At the tea they are all looking at her. ‘What’s wrong with you, why don’t you answer me?’ Evelyn asks her. ‘Why aren’t you eating? And you ate no dinner either. What’s wrong? Did you lose your tongue or something?’ I did answer you , she replies. I’m not hungry . But then, after a few more answers, she knows they have not heard her. Her words are not working, the sounds are not coming out of her mouth into the air.

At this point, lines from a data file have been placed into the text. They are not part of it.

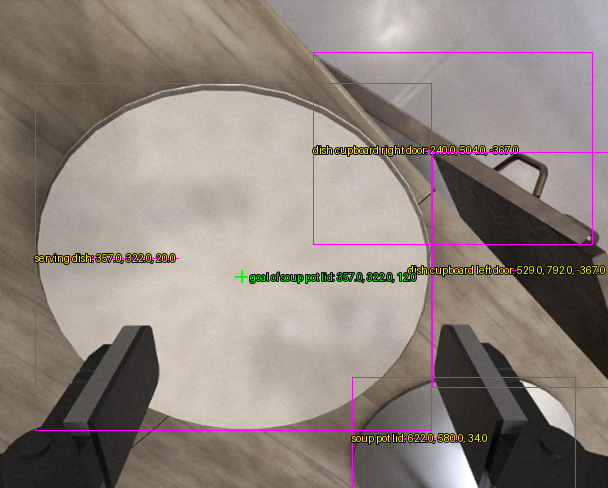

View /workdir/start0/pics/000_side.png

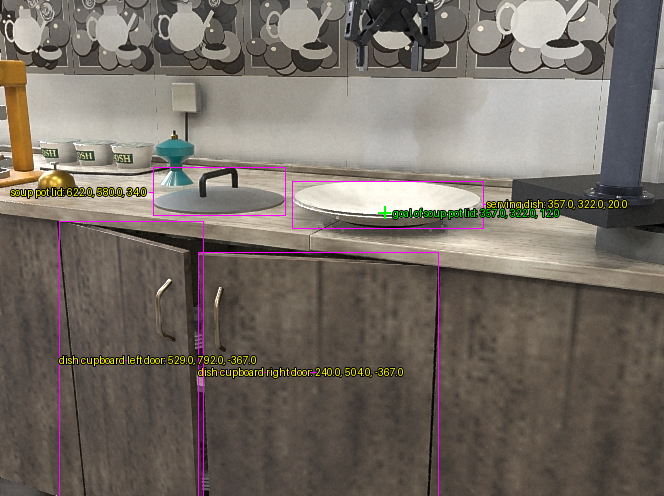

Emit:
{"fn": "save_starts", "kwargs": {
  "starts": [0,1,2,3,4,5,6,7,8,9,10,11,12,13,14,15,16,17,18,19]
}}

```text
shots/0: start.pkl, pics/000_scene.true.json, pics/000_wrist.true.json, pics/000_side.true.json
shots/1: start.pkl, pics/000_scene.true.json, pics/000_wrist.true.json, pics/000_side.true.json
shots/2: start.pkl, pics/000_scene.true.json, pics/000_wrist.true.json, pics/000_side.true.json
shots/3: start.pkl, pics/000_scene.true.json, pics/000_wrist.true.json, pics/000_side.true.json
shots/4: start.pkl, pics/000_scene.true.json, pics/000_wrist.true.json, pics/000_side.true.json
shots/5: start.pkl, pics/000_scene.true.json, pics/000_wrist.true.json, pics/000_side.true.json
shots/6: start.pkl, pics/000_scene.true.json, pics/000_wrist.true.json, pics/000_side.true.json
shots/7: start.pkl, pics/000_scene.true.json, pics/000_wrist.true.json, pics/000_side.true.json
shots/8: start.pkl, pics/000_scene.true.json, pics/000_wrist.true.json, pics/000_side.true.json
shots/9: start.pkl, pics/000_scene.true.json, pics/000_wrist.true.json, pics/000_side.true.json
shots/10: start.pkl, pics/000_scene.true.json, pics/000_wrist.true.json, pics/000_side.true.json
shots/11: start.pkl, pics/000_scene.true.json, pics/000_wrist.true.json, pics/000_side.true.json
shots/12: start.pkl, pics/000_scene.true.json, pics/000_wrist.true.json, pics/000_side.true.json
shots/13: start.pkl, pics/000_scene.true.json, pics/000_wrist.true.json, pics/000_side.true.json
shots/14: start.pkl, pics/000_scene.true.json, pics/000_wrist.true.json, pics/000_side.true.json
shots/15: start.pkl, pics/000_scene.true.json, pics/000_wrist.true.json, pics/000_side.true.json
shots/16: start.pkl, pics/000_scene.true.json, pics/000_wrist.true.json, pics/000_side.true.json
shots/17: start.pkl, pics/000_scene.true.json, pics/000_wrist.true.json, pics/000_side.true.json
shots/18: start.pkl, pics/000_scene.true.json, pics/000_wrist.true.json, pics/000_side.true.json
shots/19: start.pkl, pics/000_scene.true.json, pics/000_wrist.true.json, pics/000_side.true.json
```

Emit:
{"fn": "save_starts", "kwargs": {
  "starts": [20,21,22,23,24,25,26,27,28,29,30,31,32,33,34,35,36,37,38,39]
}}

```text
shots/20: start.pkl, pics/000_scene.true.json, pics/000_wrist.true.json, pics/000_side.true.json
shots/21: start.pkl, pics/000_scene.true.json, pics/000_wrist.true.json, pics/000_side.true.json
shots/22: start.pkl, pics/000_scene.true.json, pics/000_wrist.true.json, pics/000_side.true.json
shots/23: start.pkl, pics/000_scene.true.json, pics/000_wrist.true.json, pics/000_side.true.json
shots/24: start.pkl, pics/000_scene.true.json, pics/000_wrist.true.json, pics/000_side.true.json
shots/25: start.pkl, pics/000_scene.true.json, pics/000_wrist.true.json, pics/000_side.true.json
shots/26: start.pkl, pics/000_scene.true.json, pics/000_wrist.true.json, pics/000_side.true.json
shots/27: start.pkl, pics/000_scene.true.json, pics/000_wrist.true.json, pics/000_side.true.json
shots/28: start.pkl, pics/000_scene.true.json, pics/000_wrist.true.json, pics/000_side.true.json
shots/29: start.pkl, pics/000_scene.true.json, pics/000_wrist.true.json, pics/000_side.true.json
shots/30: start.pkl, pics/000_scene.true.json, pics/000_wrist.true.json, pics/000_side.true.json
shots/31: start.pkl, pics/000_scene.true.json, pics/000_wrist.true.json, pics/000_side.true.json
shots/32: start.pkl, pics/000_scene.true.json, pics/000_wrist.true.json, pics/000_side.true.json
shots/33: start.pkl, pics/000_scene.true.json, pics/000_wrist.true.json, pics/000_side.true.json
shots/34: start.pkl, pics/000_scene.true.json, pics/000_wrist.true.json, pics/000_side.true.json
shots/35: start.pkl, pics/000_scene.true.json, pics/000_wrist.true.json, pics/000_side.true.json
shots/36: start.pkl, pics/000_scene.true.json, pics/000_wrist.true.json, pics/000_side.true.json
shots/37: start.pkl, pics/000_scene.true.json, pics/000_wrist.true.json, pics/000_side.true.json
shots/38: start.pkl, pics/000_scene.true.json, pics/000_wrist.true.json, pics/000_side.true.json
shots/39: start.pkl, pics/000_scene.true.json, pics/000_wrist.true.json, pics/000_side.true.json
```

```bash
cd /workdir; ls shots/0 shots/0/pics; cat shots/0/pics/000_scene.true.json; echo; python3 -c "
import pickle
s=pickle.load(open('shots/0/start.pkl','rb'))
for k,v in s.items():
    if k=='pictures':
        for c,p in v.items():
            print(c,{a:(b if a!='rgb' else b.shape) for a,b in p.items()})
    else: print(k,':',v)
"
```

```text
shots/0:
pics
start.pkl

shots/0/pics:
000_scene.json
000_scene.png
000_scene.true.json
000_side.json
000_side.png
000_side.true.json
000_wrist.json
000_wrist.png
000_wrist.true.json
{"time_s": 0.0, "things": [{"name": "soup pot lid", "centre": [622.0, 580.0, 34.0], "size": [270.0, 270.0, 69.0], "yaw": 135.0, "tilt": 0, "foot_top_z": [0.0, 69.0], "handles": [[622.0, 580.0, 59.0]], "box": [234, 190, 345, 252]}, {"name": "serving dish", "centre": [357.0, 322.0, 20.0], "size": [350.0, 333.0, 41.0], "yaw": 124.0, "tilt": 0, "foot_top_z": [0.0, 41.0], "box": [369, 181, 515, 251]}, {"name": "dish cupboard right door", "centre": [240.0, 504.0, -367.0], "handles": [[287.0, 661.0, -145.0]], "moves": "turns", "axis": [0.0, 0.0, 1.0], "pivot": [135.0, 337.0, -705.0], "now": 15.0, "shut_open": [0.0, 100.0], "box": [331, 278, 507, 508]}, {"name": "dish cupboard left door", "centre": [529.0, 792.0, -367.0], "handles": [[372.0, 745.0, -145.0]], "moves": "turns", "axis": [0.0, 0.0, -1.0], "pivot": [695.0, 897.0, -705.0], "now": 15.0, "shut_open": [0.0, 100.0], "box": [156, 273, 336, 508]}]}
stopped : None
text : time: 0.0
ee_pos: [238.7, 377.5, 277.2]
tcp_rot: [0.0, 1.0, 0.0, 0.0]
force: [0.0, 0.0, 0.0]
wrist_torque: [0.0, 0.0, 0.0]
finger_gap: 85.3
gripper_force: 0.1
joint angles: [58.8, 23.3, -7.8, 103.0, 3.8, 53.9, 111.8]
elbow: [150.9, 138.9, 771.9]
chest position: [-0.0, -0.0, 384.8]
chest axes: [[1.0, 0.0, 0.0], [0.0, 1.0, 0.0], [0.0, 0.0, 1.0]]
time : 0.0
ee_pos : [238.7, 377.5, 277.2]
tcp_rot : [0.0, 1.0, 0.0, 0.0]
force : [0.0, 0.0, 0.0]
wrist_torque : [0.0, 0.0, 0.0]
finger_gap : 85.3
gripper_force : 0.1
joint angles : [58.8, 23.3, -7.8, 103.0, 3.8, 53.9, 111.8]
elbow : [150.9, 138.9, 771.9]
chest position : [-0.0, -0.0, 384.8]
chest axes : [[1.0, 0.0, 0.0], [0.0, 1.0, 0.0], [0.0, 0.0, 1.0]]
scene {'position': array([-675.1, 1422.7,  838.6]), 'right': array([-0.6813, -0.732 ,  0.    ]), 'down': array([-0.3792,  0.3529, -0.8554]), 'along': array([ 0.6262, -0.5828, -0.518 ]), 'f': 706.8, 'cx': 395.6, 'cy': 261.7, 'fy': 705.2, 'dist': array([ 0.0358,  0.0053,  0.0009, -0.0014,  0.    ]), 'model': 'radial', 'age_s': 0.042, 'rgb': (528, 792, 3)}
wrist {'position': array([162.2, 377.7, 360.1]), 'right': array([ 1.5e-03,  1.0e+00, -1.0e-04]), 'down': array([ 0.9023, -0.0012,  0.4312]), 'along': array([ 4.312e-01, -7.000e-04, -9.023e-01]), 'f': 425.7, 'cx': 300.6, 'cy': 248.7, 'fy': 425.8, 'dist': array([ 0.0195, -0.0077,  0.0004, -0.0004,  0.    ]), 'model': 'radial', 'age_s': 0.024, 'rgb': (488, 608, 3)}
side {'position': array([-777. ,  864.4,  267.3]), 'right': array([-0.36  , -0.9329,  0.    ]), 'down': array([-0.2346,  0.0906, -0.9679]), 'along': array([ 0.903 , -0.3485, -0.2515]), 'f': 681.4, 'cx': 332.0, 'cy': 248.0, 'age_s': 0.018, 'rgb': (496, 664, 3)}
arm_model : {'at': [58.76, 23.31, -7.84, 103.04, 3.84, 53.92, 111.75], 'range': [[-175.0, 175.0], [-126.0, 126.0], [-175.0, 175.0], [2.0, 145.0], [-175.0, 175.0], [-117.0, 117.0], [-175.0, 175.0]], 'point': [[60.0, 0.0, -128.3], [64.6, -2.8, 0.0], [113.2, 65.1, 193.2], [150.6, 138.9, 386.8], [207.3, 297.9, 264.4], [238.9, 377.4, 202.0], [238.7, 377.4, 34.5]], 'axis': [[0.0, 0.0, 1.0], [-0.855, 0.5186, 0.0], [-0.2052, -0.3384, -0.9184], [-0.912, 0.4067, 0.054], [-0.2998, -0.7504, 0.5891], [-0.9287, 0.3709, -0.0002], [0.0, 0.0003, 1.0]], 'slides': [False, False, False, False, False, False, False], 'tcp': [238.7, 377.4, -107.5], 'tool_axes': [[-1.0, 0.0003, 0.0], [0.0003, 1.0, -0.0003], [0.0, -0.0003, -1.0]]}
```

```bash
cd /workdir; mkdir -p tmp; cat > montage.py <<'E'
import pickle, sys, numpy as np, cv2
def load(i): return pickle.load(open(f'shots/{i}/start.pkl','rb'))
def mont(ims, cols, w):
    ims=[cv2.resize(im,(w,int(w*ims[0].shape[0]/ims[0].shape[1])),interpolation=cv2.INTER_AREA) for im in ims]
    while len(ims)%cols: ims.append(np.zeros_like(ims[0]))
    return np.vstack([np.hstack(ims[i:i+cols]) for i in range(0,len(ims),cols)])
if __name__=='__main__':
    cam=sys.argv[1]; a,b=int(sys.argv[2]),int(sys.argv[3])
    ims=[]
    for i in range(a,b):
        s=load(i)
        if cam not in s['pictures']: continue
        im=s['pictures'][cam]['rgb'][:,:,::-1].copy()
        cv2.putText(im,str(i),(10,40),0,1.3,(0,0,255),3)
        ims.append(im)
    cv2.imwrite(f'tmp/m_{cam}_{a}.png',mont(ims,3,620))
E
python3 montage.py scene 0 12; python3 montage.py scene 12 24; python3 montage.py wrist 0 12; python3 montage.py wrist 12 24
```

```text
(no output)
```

‘Did something happen in school, Tess?’ Claire asks her softly, and she runs from the kitchen, out to the front hall and up the stairs. At the turn she stands under the stained-glass window. She thinks of the tinker girl’s white face. She remembers the day she stuck her tongue out at the tinker girl and now she is dead. She turns her face up to the window, longing for the sun to pour in and warm her. She joins her hands and says a Hail Mary. She listens for the words, to test her sound. But no sound comes. She prays louder, harder. She gives a little cough, and tries again. She starts to cry. She touches her face and the feel of the tears makes her cry more. She climbs to the top and runs along the landing to her mother’s and father’s room. On the dressing table she picks up the photograph of her mother in her nurse’s uniform and carries it back to her own room. She takes off her boots and gets into bed with the photograph in her hand.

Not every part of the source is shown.